Aan de Voorzitter van de Tweede Kamer der Staten-Generaal
Den Haag, 13 mei 2011
In de regeringsreactie op het advies van de Adviesraad Internationale Vraagstukken «Piraterijbestrijding op zee. Een herijking
van publieke en private verantwoordelijkheden» (Kamerstuk 32 706, nr. 5, 5 april 2011), heeft de regering toegezegd een beleidskader Vessel Proctection Detachment (VPD) te ontwikkelen waarin de Kamer wordt geïnformeerd over structurele afspraken met betrekking tot de inzet van VPD’s.
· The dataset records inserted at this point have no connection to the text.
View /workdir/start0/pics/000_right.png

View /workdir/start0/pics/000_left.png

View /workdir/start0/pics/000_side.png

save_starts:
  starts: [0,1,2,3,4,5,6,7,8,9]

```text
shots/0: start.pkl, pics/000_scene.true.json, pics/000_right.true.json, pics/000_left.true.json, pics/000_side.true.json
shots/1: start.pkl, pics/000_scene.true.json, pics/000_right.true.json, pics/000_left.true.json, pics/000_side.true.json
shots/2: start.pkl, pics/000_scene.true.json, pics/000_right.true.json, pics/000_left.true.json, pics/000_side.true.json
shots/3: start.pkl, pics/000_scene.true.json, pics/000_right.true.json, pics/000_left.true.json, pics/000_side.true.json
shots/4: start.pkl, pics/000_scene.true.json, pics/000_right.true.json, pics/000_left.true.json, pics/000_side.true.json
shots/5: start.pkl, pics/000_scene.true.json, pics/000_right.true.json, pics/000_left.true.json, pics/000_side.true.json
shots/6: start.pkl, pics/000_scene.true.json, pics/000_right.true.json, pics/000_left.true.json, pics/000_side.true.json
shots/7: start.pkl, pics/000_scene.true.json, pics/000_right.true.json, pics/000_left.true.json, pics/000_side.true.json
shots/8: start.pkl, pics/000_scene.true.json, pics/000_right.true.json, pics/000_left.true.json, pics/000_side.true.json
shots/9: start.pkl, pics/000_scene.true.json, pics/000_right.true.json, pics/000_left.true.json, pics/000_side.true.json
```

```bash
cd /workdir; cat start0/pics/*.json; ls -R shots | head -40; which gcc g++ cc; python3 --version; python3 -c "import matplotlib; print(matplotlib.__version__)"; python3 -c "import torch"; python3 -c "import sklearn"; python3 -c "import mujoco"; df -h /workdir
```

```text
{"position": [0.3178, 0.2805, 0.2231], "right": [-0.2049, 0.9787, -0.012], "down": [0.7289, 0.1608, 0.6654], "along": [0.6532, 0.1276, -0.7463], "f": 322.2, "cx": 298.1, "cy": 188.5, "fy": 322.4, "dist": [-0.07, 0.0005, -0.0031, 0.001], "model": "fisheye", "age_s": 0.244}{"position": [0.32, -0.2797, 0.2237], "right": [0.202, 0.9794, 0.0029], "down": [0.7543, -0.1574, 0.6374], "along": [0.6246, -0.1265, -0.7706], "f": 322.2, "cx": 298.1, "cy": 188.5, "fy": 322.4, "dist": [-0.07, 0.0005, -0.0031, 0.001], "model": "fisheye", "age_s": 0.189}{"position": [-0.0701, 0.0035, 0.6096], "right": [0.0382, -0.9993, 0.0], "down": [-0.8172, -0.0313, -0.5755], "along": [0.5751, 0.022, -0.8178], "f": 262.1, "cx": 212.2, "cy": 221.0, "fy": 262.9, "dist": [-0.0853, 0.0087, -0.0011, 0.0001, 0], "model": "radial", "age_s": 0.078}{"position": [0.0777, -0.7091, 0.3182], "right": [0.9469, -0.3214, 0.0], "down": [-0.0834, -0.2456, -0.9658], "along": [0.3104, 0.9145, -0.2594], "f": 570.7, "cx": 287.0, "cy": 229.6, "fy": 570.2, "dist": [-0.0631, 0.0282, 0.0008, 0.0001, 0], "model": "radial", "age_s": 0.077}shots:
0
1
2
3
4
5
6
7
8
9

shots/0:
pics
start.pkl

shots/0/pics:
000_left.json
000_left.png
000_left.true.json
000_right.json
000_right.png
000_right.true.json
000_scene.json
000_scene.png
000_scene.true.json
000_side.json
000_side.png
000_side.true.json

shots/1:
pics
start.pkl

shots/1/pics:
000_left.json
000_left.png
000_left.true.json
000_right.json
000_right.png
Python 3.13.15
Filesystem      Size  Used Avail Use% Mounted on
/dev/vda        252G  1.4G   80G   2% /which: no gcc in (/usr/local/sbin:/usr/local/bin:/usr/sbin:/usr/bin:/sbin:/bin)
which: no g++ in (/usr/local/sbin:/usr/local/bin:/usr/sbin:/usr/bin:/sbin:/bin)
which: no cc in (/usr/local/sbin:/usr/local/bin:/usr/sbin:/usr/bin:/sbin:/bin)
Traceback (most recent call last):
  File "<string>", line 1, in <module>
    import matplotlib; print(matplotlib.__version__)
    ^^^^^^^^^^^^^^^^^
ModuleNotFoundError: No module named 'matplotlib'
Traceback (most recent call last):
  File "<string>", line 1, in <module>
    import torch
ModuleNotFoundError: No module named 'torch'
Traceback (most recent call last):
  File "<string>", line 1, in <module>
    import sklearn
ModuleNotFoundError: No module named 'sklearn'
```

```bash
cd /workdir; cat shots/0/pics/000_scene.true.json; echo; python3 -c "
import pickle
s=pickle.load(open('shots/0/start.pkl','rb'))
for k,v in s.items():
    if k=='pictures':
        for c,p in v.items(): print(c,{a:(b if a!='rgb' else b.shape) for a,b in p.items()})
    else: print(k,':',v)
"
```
Mede namens de ministers van Buitenlandse Zaken, Infrastructuur en Milieu alsmede Veiligheid en Justitie informeer ik u dat
de beraadslagingen in het kabinet over het VPD-beleidskader momenteel nog gaande zijn. Zodra deze afgerond zijn zal uw Kamer
worden geïnformeerd.
Tevens informeer ik u dat de inzetten van de militaire beveiligingsteams aan boord van de twee zeetransporten, waarover ik
u op 23 maart 2011 schriftelijk informeerde (Kamerstuk 32 706, nr. 1) goed en zonder incidenten zijn verlopen. Via het Kustwachtcentrum is bij de regering wederom een aanvraag voor militaire
bijstand ontvangen ten behoeve van een zeetransport van de Verenigde Arabische Emiraten naar Singapore. Het betreft hier hetzelfde
schip waarvoor eerder ook militaire bijstand werd verleend door een militair beveiligingsteam. De beleidsverantwoordelijke
ministers hebben besloten wederom een zelfstandig militair beveiligingsteam (Vessel Protection Detachment, VPD) aan boord van dit zeetransport in te zetten. De inzet van het derde VPD zal onder dezelfde voorwaarden geschieden als
waarover ik eerder met uw Kamer heb overlegd (Kamerstukken 32 706, nr. 1, 32 706, nr. 3, 32 706, nr. 4 en 32 706, nr. 6). Voor de financiering van het derde VPD zal een vergelijkbaar bedrag bij de reder in rekening worden gebracht als bij de
eerdere VPD’s. Ook voor dit VPD geldt dat de voorwaarden, in het bijzonder de gedeeltelijke financiering van de kosten door
de Staat van deze inzet, geen precedent scheppen.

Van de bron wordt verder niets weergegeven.